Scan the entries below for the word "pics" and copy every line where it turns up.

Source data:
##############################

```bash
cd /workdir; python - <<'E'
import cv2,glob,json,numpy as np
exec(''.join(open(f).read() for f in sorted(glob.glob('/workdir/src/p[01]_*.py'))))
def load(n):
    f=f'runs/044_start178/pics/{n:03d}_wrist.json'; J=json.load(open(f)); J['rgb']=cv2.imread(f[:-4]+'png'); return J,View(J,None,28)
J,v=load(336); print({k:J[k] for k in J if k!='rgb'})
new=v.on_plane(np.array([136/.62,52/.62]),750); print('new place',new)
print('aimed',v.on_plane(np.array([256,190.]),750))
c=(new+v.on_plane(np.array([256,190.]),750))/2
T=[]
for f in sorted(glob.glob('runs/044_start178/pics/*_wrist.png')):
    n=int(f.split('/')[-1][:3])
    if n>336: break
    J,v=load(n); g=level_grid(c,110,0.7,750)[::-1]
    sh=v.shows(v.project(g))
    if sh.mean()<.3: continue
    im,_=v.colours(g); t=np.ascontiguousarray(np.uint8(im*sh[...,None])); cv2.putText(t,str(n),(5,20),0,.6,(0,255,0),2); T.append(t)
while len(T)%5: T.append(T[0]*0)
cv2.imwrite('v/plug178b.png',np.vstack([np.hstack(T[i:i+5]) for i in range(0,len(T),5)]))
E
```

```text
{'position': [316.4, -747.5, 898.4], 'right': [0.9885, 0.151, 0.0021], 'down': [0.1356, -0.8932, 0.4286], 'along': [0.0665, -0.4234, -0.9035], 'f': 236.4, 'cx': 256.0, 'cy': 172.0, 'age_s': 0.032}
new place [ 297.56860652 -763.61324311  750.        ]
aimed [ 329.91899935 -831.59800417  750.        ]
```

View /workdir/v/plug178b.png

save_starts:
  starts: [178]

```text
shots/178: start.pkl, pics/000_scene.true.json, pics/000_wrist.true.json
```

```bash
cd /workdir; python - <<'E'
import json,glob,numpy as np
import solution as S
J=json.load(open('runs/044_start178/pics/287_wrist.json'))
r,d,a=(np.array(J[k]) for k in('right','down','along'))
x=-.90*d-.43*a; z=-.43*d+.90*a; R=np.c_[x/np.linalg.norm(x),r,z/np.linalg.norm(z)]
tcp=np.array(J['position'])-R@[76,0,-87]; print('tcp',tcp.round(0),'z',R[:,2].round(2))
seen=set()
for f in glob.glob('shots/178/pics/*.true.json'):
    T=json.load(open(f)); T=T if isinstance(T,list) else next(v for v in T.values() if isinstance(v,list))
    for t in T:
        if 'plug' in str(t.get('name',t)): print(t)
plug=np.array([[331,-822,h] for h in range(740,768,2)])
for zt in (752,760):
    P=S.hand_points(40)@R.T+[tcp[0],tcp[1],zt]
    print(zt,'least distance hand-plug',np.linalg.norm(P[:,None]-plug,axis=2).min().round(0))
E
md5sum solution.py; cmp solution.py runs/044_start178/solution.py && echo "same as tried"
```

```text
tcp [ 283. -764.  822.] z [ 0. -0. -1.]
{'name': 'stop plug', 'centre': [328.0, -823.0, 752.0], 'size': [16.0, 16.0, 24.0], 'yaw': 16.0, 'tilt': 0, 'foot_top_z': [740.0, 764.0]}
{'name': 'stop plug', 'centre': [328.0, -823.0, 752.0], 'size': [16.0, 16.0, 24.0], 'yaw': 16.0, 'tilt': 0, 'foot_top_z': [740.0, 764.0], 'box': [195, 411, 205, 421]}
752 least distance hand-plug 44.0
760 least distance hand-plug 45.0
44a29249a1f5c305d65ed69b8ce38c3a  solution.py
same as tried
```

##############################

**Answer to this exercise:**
    f=f'runs/044_start178/pics/{n:03d}_wrist.json'; J=json.load(open(f)); J['rgb']=cv2.imread(f[:-4]+'png'); return J,View(J,None,28)
for f in sorted(glob.glob('runs/044_start178/pics/*_wrist.png')):
shots/178: start.pkl, pics/000_scene.true.json, pics/000_wrist.true.json
J=json.load(open('runs/044_start178/pics/287_wrist.json'))
for f in glob.glob('shots/178/pics/*.true.json'):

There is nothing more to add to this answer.